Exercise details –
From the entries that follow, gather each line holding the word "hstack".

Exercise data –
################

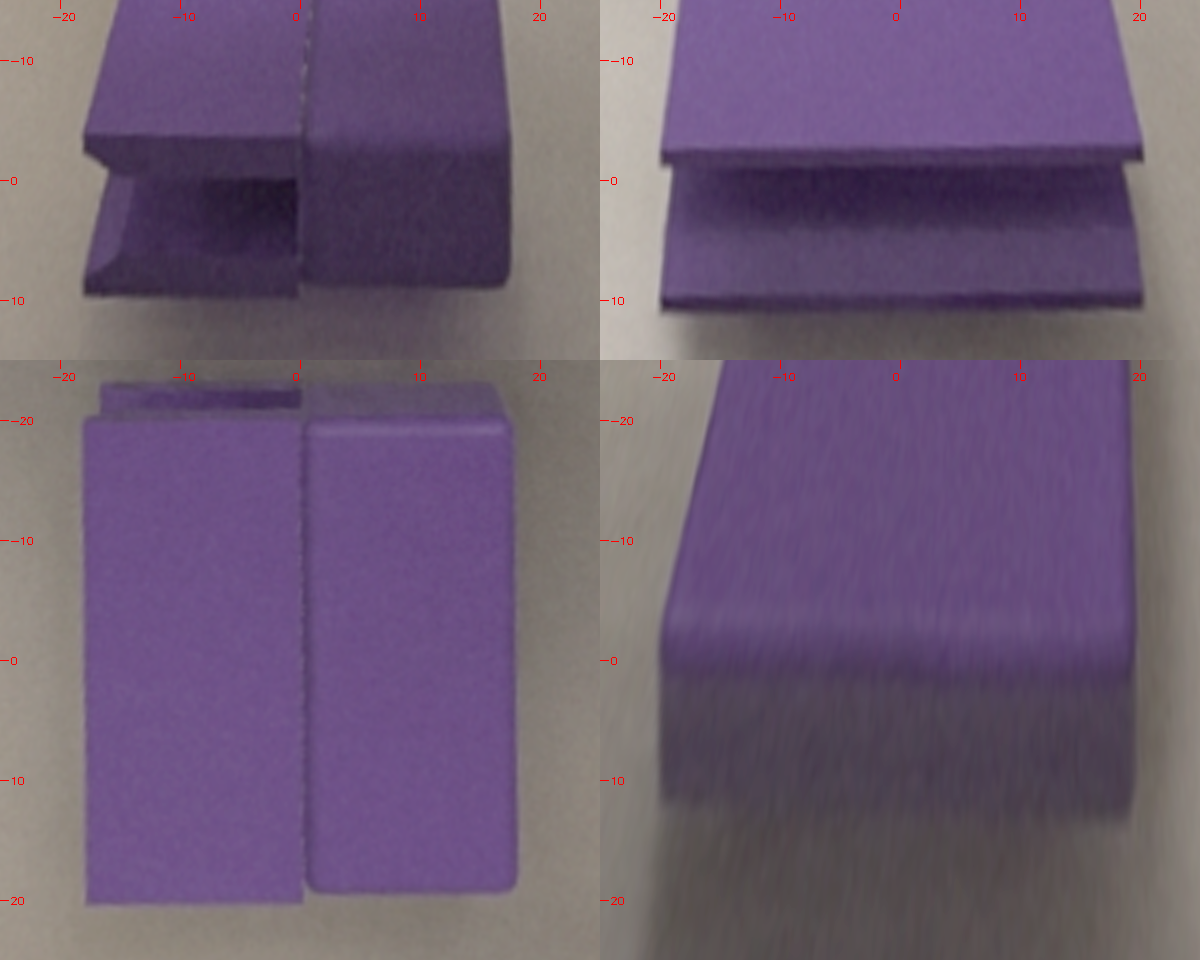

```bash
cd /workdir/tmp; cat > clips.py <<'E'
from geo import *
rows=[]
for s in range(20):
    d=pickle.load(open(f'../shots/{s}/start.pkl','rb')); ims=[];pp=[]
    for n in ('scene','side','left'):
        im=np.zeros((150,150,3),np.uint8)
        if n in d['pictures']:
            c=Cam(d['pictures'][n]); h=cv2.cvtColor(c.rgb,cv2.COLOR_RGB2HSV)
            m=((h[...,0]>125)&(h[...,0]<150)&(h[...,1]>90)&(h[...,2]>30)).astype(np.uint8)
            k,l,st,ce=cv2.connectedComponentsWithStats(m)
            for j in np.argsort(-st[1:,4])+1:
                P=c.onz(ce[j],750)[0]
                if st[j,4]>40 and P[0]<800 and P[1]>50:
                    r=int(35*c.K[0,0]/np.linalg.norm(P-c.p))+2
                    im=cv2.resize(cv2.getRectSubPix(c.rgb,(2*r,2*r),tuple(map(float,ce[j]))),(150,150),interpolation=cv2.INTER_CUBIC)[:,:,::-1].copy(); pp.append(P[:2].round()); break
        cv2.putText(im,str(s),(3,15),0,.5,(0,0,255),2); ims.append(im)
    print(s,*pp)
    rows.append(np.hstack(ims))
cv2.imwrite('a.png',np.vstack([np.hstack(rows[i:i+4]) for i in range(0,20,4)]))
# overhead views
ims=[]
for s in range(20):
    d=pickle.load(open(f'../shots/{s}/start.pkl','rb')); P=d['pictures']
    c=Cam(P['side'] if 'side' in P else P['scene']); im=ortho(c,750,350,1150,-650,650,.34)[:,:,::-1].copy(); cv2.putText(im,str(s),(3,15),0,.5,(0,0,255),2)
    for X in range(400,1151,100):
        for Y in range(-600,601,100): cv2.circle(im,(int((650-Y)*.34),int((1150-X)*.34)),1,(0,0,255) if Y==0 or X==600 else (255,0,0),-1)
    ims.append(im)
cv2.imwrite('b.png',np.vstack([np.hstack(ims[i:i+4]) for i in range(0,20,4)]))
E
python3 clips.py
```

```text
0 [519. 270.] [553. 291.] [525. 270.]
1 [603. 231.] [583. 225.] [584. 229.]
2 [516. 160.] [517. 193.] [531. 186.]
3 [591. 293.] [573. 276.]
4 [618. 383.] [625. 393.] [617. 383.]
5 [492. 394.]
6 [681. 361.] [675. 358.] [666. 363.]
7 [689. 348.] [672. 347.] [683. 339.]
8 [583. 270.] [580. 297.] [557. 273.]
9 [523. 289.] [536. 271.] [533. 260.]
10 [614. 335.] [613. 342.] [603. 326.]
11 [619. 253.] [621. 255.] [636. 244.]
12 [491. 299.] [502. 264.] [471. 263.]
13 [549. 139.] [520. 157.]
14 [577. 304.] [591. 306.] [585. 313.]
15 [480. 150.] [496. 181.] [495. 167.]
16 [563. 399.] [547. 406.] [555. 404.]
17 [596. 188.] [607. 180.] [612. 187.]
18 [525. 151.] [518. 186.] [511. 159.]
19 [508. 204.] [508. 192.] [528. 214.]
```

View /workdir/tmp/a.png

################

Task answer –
    rows.append(np.hstack(ims))
cv2.imwrite('a.png',np.vstack([np.hstack(rows[i:i+4]) for i in range(0,20,4)]))
cv2.imwrite('b.png',np.vstack([np.hstack(ims[i:i+4]) for i in range(0,20,4)]))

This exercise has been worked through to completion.